Новеллы

КУНА
Как вы думаете, где бы мог жить этот уникальный антропологический выводок по имени семейство Куны, с которым вам предстоит познакомиться, вернее, где бы он не мог жить. Конечно везде, кроме Одессы. В Одессе никто ни во что не верит, но все доверяют друг другу. Люди – это одно, а одесситы – это совсем другое. Они не только хотят жить красиво, они и живут красиво, правда, не все, но это уже другая история.
У Одессы, как у всякой благородной дамы, иммунитет от бандитов и талантливых музыкантов, от вундеркиндов и фарцовщиков, от учёных и моряков, от писателей и евреев.
Одесситы люди своенравные, они с детства презирают общественный транспорт, и если их зовёт город, то без такси никак не обойтись. Ну кто, скажите, будет вас уважать, если вы вышли из трамвая или автобуса? Только такие, как вы, а одесситу это ни к чему. Вы хотите возмутиться и поговорить о возвышенном, о смысле жизни, ну что ж, давайте, почему бы и нет. Весь смысл жизни для одессита – это вкусно поесть, а что ещё остаётся в жизни, когда уже ничего не остаётся. А поговорить?
Беседа в нашем городе всегда идёт по наклонной плоскости, в диалоге главное не сползти в неблагодарное русло отрицательных эмоций. Беседа должна протекать плавно, не спеша, переходя на повышенные тона, а как иначе придать разговору краски, как оговорить кого-то за глаза, да так, чтобы ему не показалось мало, чтобы его, везунчика, пробрало до корней волос, это, я вам скажу, не халам-балам, это большая наука. И упаси вас кого-то похвалить, беседа тут же превратиться в жалкое подобие славословия, а ваш собеседник – в сморщенное яблоко или, хуже того, в пересушенный гербарий.

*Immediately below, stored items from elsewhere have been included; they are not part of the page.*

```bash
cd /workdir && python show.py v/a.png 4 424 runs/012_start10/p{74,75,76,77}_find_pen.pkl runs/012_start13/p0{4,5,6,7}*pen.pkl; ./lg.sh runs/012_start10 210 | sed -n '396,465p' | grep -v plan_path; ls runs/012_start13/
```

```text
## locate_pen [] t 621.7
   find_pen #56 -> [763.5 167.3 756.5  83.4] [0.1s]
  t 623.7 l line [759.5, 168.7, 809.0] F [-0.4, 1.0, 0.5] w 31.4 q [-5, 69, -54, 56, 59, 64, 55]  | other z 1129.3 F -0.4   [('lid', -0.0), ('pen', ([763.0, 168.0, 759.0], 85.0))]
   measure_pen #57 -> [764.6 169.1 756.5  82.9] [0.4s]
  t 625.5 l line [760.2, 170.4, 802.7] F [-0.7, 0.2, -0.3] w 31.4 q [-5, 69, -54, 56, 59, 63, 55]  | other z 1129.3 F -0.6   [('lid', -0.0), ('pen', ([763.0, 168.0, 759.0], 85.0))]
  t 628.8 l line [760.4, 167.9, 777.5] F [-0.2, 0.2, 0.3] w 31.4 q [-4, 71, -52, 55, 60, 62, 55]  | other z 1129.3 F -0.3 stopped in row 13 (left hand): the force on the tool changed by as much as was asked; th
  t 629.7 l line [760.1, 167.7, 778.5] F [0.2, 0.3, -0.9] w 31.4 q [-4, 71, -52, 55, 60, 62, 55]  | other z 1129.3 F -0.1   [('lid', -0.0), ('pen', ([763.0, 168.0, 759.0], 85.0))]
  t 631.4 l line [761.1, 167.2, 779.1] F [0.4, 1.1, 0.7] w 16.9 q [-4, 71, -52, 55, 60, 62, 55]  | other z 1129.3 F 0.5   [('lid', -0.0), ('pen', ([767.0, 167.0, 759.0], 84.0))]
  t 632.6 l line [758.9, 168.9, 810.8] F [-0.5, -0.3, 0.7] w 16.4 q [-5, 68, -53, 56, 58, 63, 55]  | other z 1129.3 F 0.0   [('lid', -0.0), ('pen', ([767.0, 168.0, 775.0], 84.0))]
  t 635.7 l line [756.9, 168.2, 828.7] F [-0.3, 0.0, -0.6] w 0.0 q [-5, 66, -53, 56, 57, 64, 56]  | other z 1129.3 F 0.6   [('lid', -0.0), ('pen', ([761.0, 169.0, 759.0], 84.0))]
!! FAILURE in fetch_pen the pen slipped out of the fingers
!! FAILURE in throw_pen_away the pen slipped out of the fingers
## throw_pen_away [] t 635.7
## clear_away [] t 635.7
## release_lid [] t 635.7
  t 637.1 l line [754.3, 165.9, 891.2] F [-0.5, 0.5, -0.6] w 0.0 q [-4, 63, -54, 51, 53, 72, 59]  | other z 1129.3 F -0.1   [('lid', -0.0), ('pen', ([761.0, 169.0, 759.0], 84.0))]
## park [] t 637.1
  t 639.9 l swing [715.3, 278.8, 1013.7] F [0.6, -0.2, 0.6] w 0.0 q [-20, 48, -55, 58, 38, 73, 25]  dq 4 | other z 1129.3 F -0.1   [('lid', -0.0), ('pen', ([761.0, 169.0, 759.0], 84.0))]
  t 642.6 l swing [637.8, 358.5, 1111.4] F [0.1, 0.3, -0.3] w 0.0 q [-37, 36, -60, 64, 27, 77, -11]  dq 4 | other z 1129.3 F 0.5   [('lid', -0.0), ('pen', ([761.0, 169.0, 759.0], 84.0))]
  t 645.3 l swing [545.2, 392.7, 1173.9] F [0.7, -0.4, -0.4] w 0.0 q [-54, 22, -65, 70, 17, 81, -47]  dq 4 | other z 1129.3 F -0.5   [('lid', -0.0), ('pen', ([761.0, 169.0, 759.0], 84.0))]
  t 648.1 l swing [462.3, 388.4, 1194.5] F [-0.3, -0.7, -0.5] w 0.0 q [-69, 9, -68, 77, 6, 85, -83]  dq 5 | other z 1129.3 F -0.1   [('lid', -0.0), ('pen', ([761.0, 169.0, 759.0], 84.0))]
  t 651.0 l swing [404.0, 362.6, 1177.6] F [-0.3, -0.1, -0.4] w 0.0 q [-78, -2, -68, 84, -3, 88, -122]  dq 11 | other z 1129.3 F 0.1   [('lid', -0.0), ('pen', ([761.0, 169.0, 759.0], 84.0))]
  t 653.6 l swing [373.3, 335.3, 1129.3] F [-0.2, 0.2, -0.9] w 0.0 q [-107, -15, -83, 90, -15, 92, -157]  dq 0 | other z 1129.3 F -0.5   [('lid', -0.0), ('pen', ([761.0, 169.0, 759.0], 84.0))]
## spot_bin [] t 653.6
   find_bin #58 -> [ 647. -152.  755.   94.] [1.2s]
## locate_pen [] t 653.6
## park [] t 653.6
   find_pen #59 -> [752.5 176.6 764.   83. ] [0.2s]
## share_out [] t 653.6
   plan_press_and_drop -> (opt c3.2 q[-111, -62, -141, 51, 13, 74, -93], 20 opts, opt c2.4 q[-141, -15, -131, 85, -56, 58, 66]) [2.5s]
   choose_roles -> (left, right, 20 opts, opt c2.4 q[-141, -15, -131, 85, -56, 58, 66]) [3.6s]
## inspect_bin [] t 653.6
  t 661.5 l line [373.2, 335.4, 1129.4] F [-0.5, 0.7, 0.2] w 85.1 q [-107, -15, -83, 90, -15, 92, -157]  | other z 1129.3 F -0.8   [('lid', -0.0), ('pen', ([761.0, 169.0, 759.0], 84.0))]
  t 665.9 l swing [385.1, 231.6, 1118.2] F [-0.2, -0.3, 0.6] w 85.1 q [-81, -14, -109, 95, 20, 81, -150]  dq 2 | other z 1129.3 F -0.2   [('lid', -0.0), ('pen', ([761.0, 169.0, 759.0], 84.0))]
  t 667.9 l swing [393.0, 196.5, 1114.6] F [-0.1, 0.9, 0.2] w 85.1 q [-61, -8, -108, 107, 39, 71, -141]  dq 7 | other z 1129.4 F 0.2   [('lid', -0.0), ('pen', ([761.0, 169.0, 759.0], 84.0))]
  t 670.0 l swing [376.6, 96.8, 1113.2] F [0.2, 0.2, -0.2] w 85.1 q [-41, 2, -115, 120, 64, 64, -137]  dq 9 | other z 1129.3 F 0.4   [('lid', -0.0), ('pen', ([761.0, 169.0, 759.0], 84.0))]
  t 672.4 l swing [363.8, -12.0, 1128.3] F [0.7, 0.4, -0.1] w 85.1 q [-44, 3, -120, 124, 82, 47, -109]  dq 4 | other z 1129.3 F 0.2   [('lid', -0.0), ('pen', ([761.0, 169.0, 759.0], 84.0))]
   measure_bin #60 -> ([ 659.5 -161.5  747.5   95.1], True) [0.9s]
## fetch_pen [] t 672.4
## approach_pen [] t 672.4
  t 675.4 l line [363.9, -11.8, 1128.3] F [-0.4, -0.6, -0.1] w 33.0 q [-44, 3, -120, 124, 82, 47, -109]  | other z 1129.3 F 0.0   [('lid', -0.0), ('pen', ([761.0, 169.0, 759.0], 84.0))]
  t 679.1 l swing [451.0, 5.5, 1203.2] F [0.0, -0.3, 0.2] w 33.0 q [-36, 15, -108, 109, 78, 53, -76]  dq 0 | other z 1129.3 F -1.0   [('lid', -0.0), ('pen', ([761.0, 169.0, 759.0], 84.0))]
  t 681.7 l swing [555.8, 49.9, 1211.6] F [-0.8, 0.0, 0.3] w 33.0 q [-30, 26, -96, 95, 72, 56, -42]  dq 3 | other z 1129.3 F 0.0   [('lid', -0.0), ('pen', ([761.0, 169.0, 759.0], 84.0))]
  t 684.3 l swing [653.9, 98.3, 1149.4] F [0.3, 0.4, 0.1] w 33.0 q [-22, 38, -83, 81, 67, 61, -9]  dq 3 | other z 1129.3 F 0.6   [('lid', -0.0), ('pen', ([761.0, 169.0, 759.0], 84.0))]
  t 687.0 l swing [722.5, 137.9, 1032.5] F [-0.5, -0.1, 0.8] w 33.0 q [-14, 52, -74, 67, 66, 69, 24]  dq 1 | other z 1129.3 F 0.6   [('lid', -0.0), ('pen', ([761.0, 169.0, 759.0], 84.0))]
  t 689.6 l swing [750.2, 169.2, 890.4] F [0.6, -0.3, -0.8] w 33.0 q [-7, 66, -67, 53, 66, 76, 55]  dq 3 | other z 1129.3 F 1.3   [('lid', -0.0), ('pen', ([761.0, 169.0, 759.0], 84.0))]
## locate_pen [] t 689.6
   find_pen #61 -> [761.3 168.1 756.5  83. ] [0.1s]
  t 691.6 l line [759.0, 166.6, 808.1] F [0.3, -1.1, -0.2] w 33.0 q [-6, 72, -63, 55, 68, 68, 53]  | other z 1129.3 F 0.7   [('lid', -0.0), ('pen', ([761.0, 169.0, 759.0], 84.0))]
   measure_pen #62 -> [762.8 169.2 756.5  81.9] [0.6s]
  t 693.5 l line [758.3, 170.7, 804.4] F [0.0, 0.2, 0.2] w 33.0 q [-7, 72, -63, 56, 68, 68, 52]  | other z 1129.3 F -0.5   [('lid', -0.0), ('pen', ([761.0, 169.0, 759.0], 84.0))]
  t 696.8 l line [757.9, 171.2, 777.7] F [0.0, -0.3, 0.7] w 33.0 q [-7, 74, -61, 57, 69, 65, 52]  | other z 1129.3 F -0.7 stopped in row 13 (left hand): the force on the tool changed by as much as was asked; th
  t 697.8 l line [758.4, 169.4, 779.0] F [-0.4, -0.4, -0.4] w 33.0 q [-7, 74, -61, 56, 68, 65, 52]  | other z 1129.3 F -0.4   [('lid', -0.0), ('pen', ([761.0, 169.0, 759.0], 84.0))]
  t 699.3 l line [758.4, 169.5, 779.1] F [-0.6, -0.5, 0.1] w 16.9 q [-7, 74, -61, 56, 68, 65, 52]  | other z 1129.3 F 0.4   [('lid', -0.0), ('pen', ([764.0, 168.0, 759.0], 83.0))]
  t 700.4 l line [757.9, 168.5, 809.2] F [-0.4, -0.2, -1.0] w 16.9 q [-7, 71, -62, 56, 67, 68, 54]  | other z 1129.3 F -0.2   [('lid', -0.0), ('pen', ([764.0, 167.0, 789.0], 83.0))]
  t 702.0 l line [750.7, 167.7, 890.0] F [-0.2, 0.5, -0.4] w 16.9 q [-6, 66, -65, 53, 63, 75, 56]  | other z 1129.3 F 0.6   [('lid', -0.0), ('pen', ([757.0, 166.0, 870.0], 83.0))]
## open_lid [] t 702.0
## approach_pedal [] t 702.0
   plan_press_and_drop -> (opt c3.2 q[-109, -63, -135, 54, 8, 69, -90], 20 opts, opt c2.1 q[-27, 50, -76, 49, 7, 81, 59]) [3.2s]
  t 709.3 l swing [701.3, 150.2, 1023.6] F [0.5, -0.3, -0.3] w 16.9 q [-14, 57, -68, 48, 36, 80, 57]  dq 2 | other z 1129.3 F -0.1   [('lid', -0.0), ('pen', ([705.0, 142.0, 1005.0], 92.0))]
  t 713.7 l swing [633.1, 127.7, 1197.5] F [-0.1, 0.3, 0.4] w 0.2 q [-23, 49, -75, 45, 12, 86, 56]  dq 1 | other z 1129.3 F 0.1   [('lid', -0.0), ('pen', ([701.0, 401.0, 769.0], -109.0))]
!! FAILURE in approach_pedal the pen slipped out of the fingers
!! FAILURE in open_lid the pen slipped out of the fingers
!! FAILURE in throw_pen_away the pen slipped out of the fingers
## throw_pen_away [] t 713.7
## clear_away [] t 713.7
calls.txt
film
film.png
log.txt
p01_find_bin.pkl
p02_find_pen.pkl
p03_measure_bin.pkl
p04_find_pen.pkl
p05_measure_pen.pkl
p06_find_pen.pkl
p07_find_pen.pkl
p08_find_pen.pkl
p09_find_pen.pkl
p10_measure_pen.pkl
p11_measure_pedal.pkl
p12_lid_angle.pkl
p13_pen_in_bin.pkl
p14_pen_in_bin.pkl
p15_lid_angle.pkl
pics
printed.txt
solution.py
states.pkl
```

Нельзя, рассказывая об Одессе, не вспомнить о её достопримечательностях – о море и Потёмкинской лестнице, о Дюке и, конечно же, о детях. Дети в Одессе – это каста неприкасаемых, их не просто любят, ими восторгаются, и если ребёнок недостаточно упитан или слегка недокормлен, значит, это не одесский ребёнок.
Наш рассказ плавно подошёл к своему началу, а если вы спросите, что было до этого – это не ко мне, может, просто кто-то водил моей рукой по бумаге или слова сами пришли, как отара овец на пастбище чистого листа, вот они пасутся и наполняют это пастбище смыслом.
У одесситов всегда есть выбор. И если вы у меня спросите, какой, я отвечу не задумываясь: откуда я знаю? Итак, бикицер! В шестидесятые годы, если у вас были деньги и нервы ни к чёрту, вы могли сбежать от любимых соседей по коммуналке или на кладбище или «на Черёмушки» в кооператив. Куна и Нюма могли себе это позволить, и они позволили, купив кооперативную квартиру, то есть выбрали второе на первое, и кто, как говорится, им против?
Нюма не был цеховиком. Цеховики – это те же революционеры, они по кирпичику строили фундамент капитализма в недрах социализма. Нюма был просто начальником цеха на лакокрасочном заводе, а лакокрасочный, как вы сами догадываетесь, это такая химия, что всем хватит за глаза, было бы здоровье. Одессит, не умеющий делать парнусу, пожизненно пригвождён к позорному столбу общественного мнения. В Одессе никто и никогда не выдаст ашейне мейделе из приличной семьи за мишигинер оф ганце коп инженера. Не про нас будет сказано, подумает Нюма и будет прав, при этом забыв на минуточку, что их сын Миша, старший брат Гарика, был именно таким цурес.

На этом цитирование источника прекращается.